The United Nations is at the brink of a historic global agreement on climate change that could limit carbon emissions. The accord is being negotiated right now on the outskirts of Paris at a two-week summit known as COP21.
While most diplomats don’t know their left ski from their right, that’s not the case for Salt Lake City Mayor Ralph Becker, part of a delegation of 15 U.S. mayors attending the conference. Becker, 63, is a longtime backcountry skier as comfortable talking about the split jet stream currently plaguing the Wasatch as he is about the finer points of urban planning.
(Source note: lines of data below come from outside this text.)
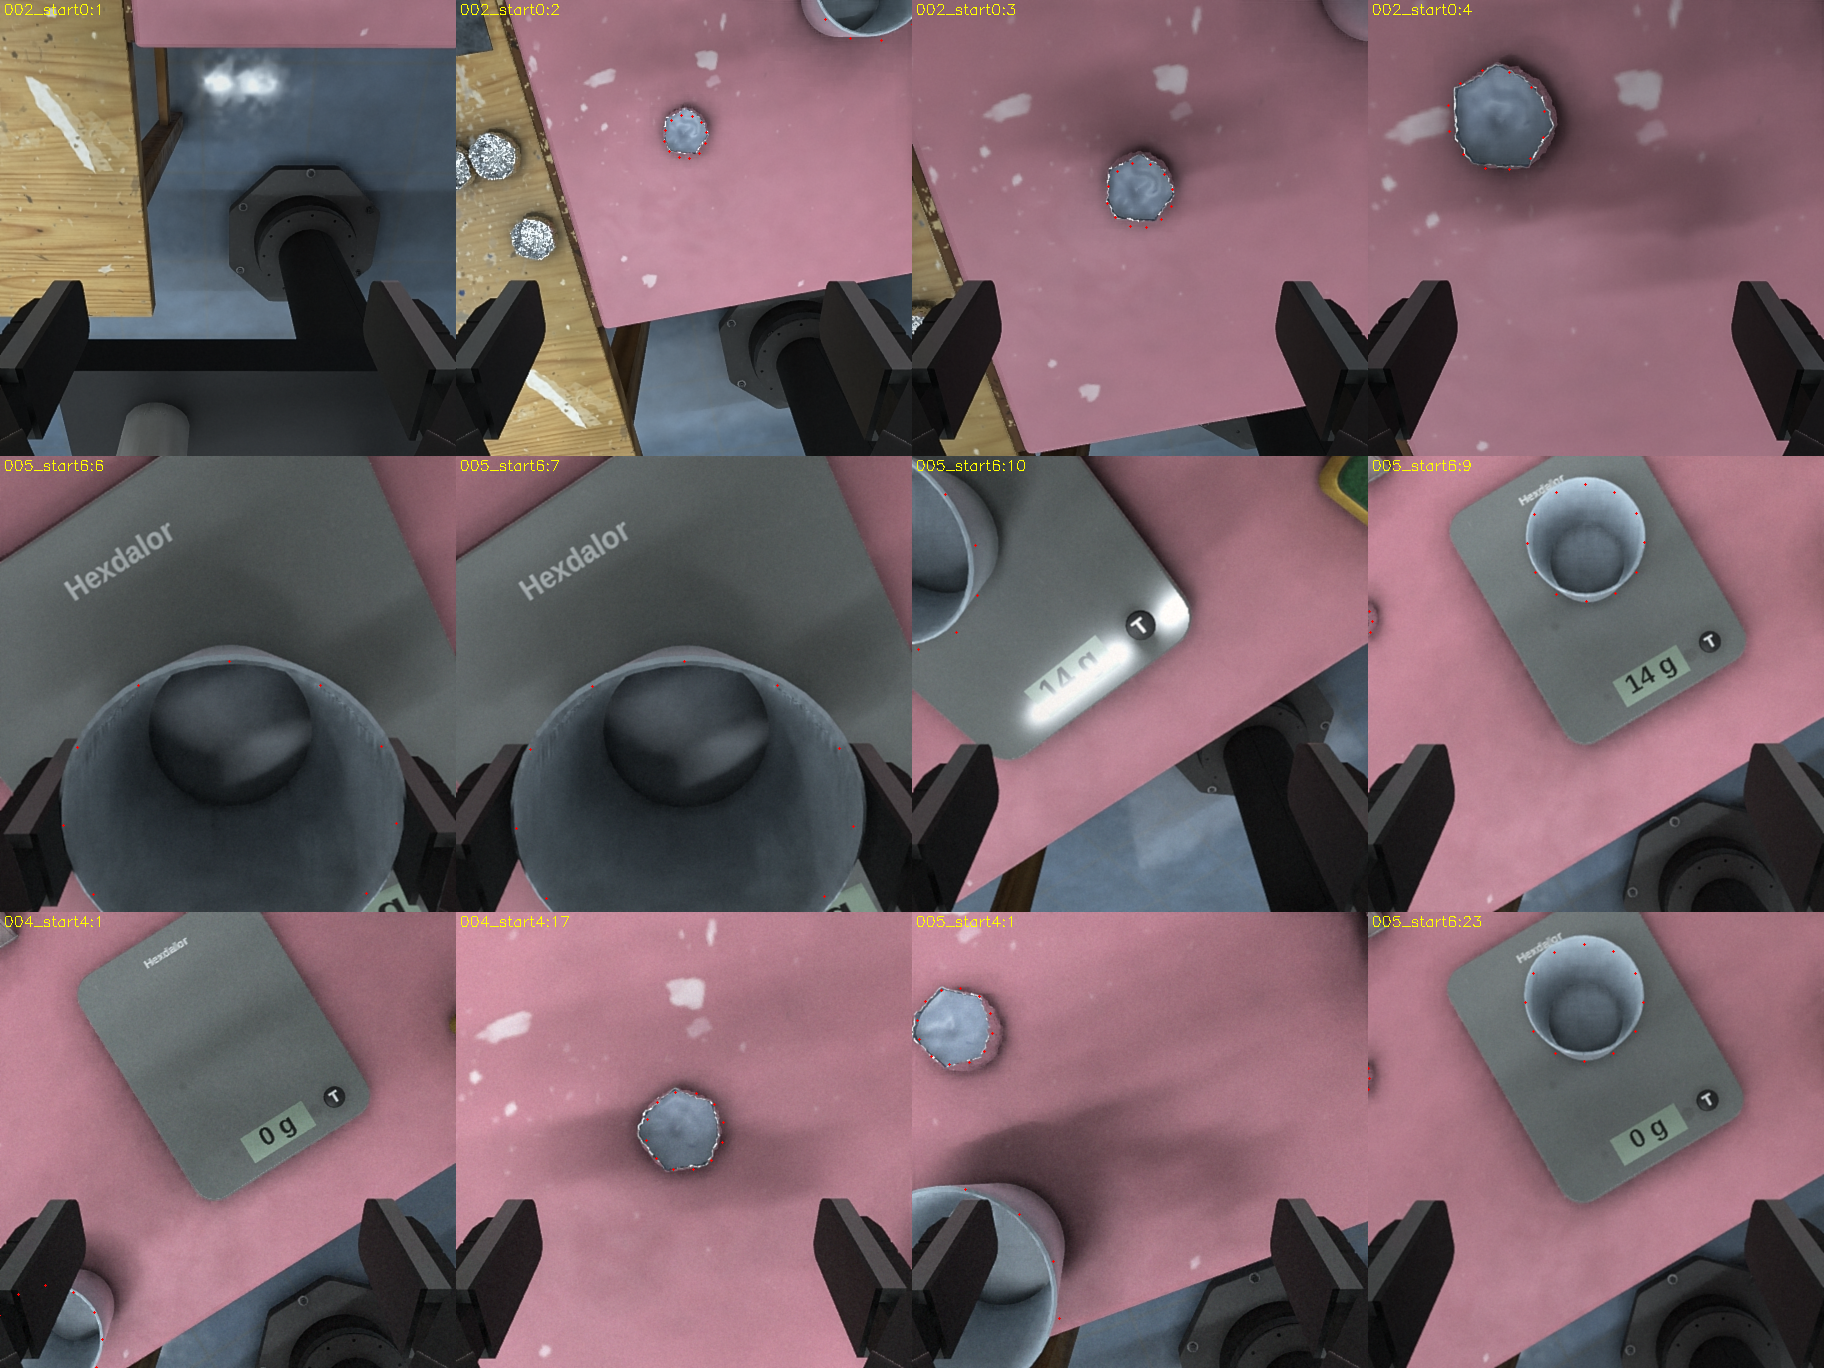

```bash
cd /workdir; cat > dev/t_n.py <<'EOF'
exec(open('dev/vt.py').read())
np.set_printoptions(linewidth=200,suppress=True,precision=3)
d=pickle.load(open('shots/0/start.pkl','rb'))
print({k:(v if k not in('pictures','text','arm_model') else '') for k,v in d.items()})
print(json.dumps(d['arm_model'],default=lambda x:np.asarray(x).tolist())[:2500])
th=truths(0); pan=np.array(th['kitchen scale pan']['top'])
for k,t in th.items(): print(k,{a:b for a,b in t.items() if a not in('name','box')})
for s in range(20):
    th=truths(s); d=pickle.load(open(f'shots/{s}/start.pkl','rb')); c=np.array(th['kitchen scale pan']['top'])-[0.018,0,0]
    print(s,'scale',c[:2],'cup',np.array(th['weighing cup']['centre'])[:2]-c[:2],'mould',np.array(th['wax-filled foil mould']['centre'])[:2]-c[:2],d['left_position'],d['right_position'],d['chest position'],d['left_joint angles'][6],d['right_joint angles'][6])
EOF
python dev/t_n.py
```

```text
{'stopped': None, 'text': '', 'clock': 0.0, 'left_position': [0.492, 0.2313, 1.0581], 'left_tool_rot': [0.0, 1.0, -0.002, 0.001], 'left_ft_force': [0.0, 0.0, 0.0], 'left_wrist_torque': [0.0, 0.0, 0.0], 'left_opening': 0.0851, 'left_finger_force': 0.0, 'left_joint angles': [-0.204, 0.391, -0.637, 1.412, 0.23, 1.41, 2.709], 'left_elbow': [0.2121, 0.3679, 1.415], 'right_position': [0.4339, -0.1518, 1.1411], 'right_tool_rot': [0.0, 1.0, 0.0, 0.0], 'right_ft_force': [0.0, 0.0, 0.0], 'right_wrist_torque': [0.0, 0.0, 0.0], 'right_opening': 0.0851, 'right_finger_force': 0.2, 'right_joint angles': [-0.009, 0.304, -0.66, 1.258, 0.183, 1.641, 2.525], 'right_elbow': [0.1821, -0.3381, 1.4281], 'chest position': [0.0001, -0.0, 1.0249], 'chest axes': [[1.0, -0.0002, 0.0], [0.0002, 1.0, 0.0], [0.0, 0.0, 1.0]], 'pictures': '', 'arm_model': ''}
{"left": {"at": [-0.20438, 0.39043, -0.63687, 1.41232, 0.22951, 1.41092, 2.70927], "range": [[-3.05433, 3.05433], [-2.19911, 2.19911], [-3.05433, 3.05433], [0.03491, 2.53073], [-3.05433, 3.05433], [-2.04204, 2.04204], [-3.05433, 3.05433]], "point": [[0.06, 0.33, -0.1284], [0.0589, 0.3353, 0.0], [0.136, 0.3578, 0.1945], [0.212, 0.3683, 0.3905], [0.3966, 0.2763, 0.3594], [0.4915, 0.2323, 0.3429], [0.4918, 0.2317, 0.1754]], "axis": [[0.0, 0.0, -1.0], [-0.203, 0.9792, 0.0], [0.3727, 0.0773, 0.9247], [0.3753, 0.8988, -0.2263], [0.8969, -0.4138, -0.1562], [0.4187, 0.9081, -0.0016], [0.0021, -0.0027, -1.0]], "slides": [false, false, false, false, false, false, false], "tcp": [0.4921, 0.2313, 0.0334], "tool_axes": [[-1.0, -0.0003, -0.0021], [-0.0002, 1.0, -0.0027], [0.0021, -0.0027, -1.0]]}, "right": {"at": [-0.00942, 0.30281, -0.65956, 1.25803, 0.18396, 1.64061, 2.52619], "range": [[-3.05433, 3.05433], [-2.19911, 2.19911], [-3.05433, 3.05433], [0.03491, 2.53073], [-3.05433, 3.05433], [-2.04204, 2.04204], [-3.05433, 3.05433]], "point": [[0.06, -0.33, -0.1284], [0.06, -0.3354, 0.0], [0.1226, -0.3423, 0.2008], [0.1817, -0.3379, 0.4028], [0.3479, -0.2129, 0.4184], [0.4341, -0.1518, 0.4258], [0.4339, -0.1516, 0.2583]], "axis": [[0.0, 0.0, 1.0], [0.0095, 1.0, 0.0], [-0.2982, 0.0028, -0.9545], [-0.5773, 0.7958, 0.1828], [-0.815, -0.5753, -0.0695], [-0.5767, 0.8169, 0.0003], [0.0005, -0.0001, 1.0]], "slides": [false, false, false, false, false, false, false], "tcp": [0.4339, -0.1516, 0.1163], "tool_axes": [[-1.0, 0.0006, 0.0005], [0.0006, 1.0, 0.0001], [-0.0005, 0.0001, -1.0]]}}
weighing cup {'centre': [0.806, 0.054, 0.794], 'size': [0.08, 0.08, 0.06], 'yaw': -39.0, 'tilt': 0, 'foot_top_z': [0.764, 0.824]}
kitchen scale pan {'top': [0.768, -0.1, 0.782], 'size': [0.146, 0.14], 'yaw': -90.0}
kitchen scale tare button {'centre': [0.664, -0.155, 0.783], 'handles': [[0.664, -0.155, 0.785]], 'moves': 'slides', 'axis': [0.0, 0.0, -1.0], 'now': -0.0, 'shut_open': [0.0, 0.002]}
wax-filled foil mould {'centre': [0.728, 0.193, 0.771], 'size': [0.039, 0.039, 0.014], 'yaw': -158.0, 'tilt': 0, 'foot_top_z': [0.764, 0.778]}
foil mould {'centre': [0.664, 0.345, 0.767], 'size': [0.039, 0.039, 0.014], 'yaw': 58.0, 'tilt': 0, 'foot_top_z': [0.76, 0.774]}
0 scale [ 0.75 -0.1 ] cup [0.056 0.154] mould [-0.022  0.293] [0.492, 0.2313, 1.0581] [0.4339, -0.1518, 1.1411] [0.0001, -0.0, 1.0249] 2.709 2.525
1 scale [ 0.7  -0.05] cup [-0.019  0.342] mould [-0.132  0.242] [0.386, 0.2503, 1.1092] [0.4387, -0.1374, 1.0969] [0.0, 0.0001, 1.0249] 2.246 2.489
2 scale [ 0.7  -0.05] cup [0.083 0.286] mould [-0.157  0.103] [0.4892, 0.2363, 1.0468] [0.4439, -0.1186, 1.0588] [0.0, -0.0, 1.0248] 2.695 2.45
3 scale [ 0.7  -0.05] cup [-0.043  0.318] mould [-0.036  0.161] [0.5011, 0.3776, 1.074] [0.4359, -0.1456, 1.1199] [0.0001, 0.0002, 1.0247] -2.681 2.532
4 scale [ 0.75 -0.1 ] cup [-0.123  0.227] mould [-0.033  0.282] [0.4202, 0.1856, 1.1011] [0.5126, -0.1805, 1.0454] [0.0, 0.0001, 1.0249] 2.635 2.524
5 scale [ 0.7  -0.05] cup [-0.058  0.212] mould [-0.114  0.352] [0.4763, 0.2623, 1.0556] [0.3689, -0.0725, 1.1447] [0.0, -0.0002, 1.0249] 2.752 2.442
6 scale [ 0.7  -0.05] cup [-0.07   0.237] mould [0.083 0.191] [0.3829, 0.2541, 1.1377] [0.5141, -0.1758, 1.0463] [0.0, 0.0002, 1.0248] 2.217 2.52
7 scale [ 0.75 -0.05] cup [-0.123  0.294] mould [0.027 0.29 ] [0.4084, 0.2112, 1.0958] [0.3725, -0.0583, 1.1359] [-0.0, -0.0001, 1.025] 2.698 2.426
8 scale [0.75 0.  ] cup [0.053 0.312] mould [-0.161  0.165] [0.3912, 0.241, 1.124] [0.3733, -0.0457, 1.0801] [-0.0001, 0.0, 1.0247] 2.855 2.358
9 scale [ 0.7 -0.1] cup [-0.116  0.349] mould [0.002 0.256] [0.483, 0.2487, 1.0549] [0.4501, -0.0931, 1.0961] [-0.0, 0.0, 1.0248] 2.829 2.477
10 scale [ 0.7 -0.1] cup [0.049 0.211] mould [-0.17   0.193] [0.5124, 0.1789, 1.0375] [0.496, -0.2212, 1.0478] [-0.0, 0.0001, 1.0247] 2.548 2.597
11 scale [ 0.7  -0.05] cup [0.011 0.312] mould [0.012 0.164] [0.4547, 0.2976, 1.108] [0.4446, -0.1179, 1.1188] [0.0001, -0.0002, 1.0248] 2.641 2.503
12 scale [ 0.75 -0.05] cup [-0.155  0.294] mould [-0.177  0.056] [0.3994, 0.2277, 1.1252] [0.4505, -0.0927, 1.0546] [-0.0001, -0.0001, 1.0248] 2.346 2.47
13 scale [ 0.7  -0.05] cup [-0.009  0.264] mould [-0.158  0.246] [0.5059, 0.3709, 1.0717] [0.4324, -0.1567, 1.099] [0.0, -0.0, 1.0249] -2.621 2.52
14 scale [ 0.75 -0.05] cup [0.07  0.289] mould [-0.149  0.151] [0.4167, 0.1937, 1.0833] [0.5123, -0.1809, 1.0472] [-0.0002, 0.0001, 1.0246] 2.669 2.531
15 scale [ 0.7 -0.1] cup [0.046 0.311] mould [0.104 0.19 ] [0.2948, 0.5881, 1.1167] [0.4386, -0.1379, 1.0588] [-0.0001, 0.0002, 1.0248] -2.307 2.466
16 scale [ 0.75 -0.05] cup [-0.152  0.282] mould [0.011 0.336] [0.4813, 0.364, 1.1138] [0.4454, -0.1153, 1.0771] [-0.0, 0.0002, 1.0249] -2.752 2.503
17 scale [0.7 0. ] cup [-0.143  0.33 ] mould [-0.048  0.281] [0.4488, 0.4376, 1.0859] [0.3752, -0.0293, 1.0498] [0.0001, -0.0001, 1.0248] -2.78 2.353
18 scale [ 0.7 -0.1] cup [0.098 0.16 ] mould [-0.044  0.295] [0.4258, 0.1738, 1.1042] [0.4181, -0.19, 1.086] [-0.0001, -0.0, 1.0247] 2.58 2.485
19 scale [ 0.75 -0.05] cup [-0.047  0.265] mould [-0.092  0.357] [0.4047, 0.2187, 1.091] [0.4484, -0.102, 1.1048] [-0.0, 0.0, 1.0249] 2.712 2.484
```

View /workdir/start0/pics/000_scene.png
On Friday, he was among more than 1,000 mayors gathered at Paris City Hall to attend the Climate Summit for Local Leaders, hosted by former New York City Mayor Michael Bloomberg and Paris Mayor Anne Hidalgo. Among the suits-and-ties clutching attaché cases and crowding the building’s baroque salons, Becker stood out with an REI pack—carabiner attached—slung over his shoulder. Greg Scruggs, a backcountry skier and UN correspondent for Citiscope, caught up with Salt Lake City’s powderhound-in-chief to talk skiing, climate change and parting thoughts at the end of his two terms as SLC’s mayor.Greg Scruggs: How often did you take a few laps before hitting a city council meeting?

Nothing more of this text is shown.